Das ist mein erstes Nikkor 28-50mm/3.5: gekauft habe ich es im Jahr 1984 und dann sehr viel benutzt. Nachdem ich mich nie in Krisengebieten im Dreck gewälzt habe und nur das übliche Tagwerk eines Pressefotografen in Form von Reportagen, Pressekonferenzen, Theaterfotografie und Feature-Fotos zu bewältigen hatte, ist es noch in einem sehr guten Zustand.
In meinem Fundus befinden sich zwei dieser Objektive und beide haben in etwa dieselben Eigenschaften. Ob sich die anderen 20.998 Objektive genauso verhalten, kann ich aber nicht versprechen. Das nur vorab, und schon geht es mit Fakten los, die ich mir selbst erarbeitet habe:

- Ein Nikkor 28-50mm/3.5 ist ein Objektiv für analoge Fotografie. Ich habe noch nie den Drang verspürt es an der Nikon Df zu verwenden. Einige wenige Testaufnahmen beim Selbstbau meiner HK-12-DIY-Gegenlichtblende mit der Nikon D700 waren aber zufriedenstellend.

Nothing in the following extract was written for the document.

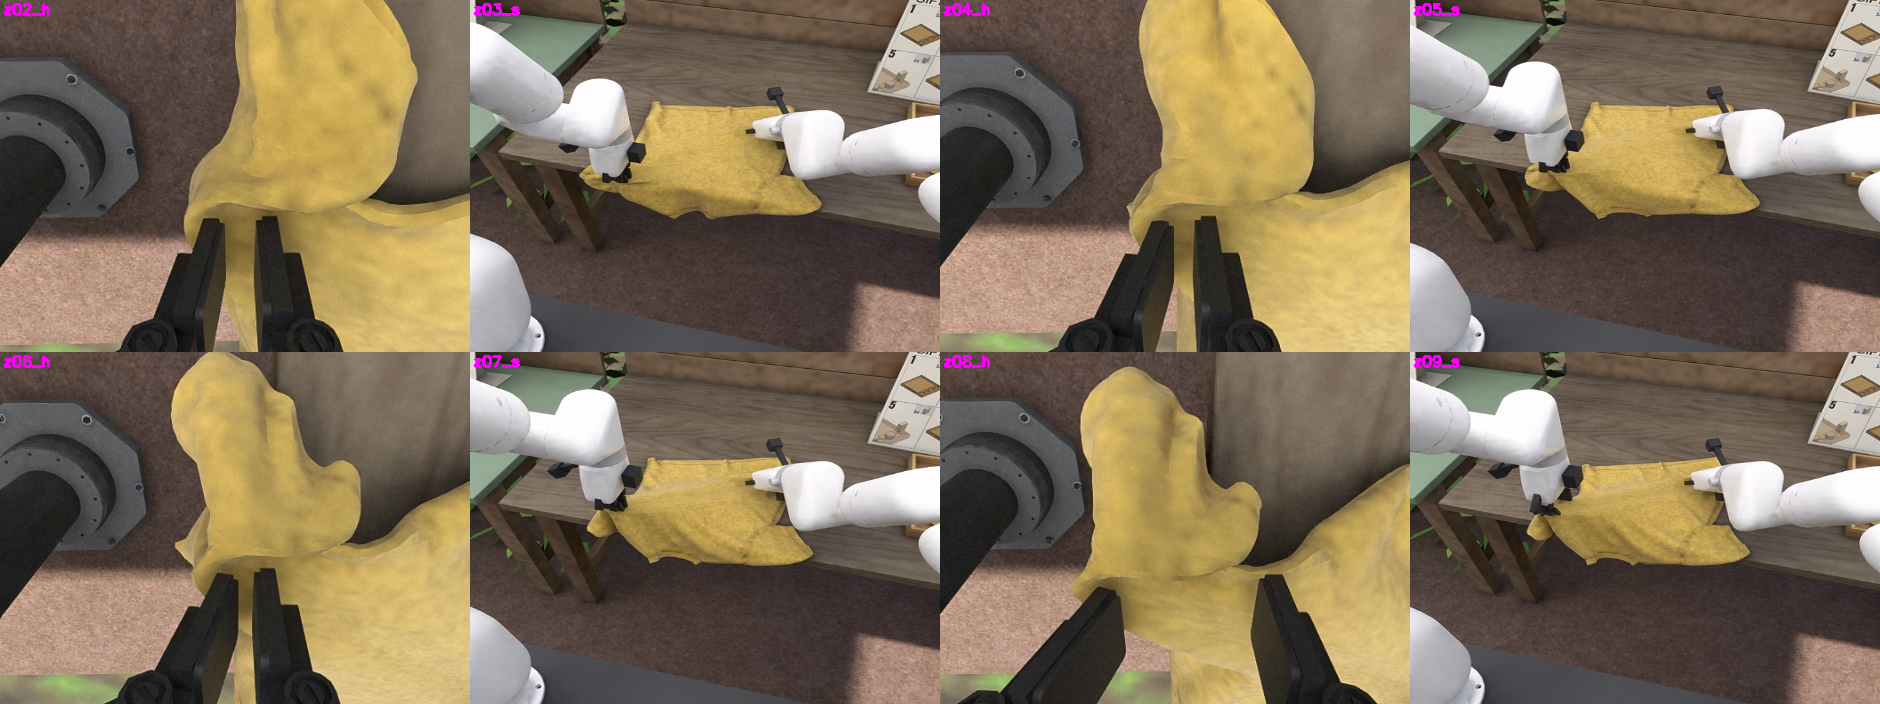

- Bei offener Blende f3.5 reduziert sich vor allem im Weitwinkelbereich die Bildqualität. Der Kontrast ist dann etwas flau und die Bildschärfe erreicht noch nicht den Bestwert. An den Rändern wirkt das Bild kraftlos. Bei 50mm-Brennweite ist die Sache etwas besser, aber auch da ist keine überragende Bildqualität zu erwarten. Die Leistung bessert sich aber schon bei f4.0 und richtig gut ist das Objektiv zwischen Blende f5.6 und f11.0. Mehr abblenden bringt keine besseren Ergebnisse. Beugungsunschärfe nimmt dann wieder Bildqualität weg.

- Sauberkeit ist oberstes Gebot. Wenigstens was die Frontlinse dieser Optik betrifft. Schmutz und Schlieren bewirken je nach Lichtverhältnissen Kontrastminderung und Neigung zu Überstrahlungen. Ich bilde mir ein, dass auch ein schlechtes, sprich ein unvergütetes oder fein zerkratztes Schutzfilter gerade bei diesem Objektiv ziemlich ins Gewicht fällt und die Ergebnisse verschlechtert.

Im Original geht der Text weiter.